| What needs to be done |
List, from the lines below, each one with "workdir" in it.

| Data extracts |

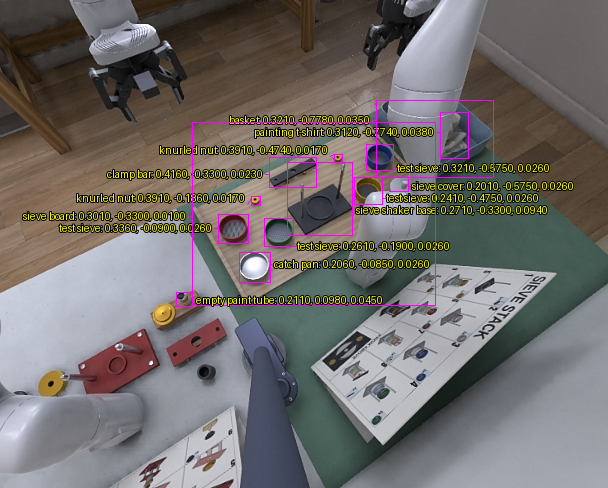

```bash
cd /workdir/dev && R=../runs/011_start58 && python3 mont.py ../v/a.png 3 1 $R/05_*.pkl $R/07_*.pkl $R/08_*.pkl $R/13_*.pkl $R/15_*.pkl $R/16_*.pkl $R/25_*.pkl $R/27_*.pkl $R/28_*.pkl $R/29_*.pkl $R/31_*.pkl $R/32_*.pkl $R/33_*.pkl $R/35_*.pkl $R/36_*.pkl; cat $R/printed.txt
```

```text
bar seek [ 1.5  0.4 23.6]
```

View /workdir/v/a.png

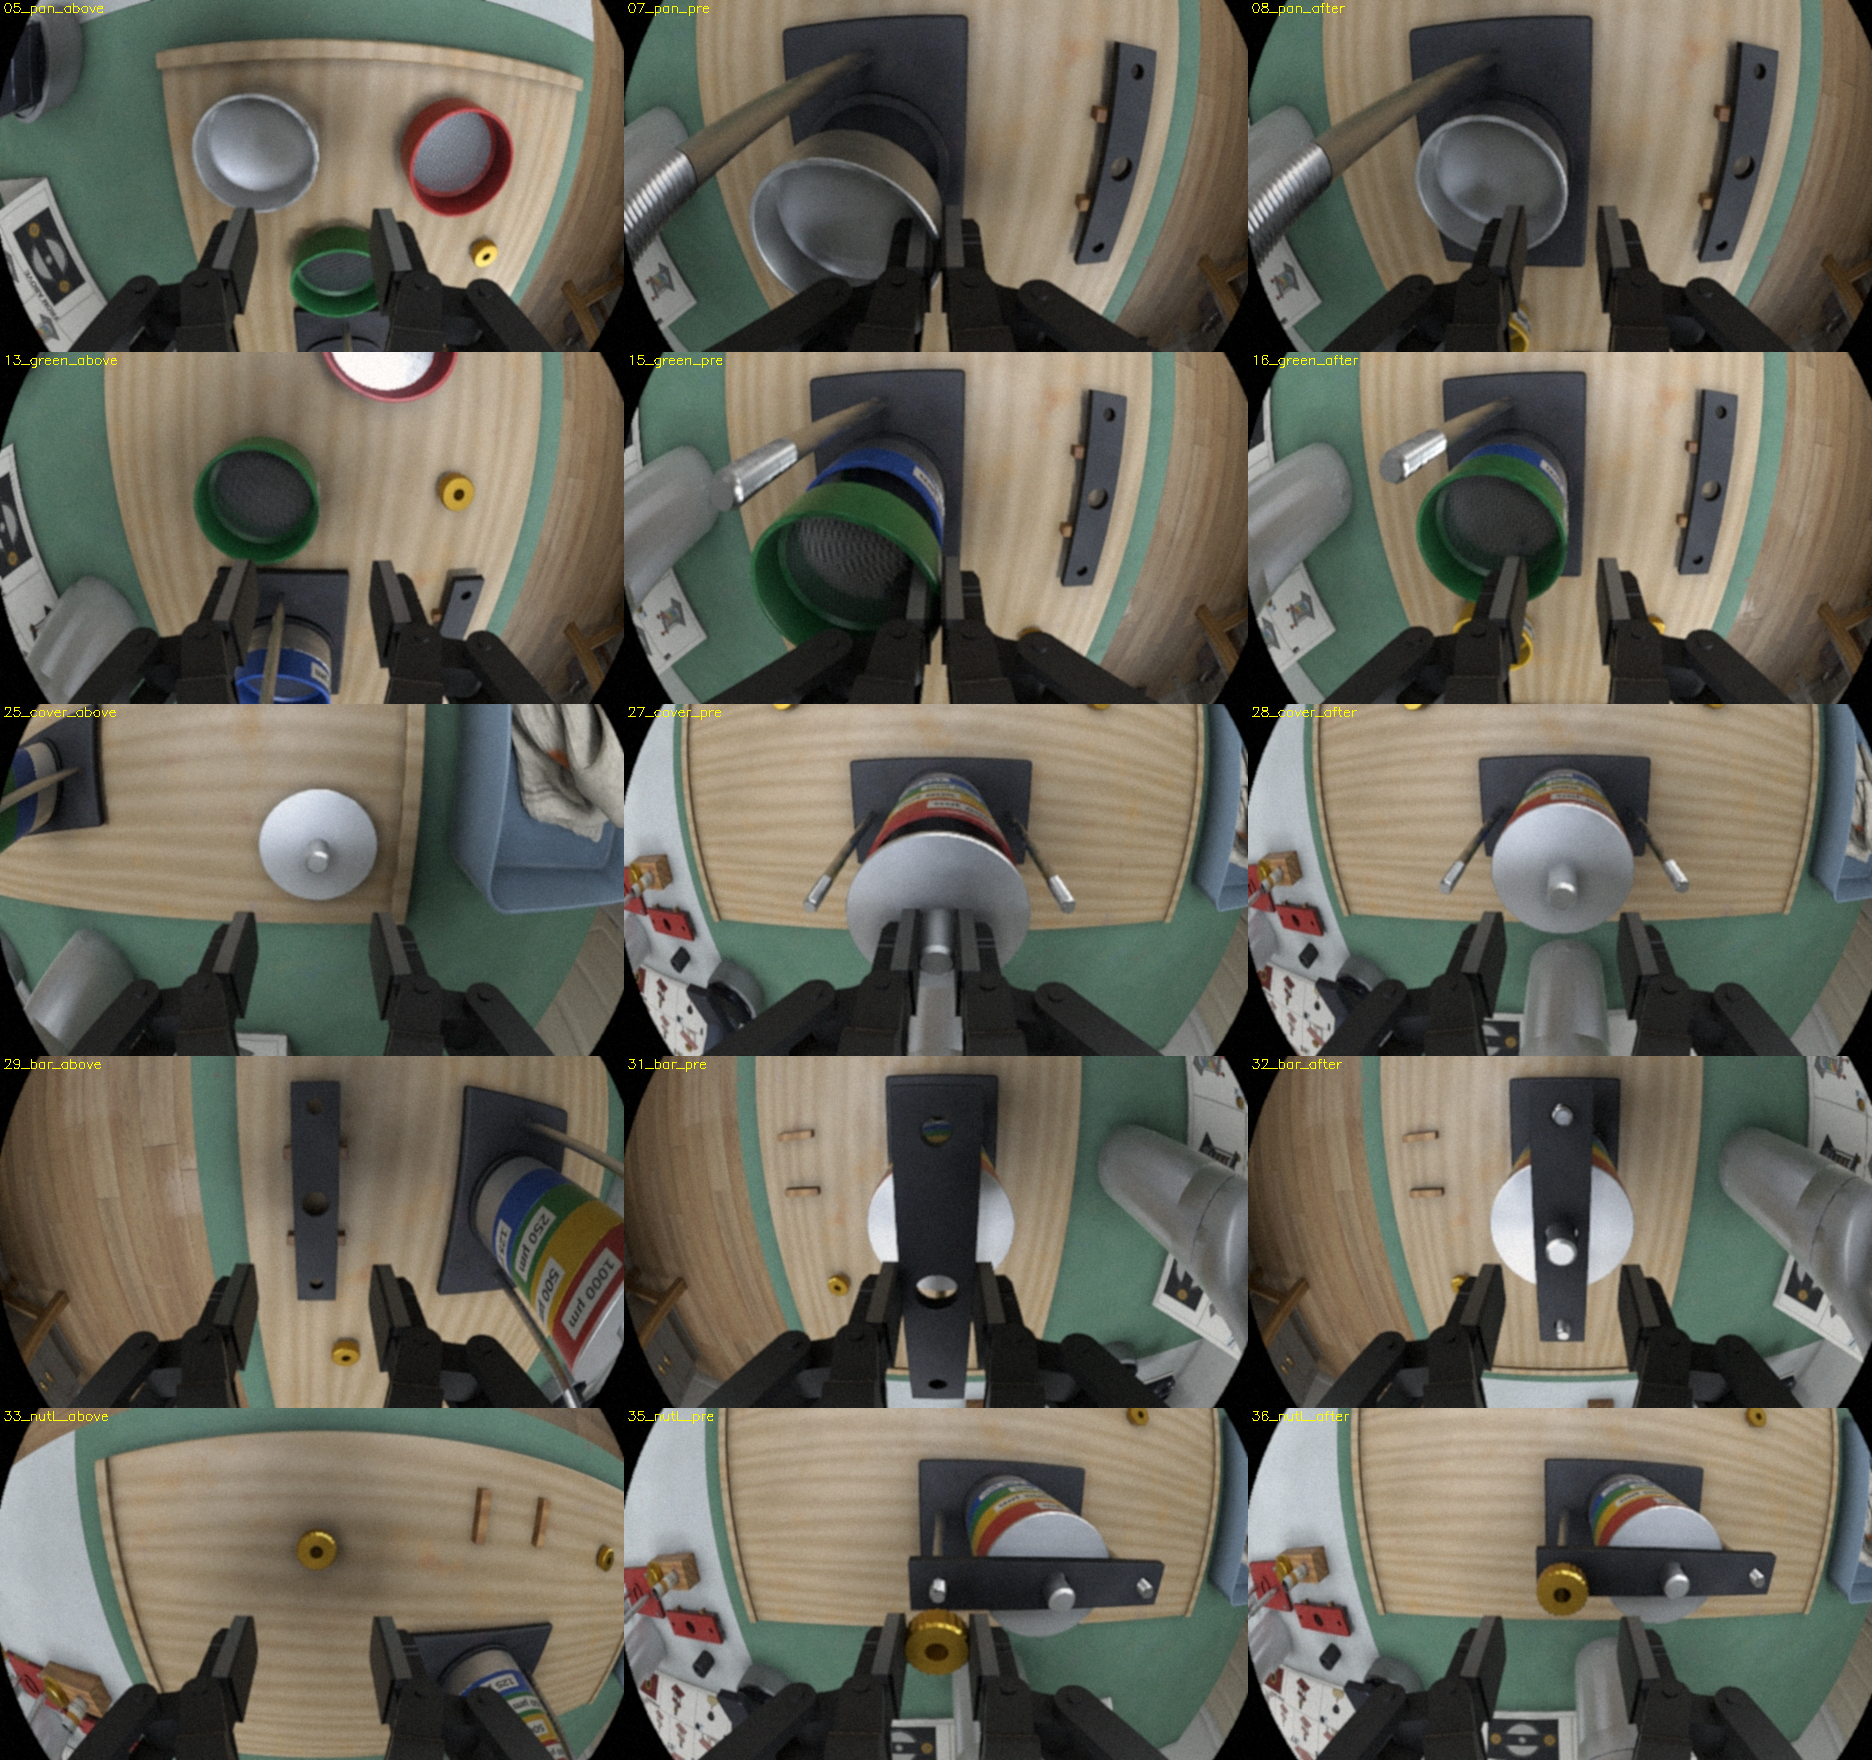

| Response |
cd /workdir/dev && R=../runs/011_start58 && python3 mont.py ../v/a.png 3 1 $R/05_*.pkl $R/07_*.pkl $R/08_*.pkl $R/13_*.pkl $R/15_*.pkl $R/16_*.pkl $R/25_*.pkl $R/27_*.pkl $R/28_*.pkl $R/29_*.pkl $R/31_*.pkl $R/32_*.pkl $R/33_*.pkl $R/35_*.pkl $R/36_*.pkl; cat $R/printed.txt
View /workdir/v/a.png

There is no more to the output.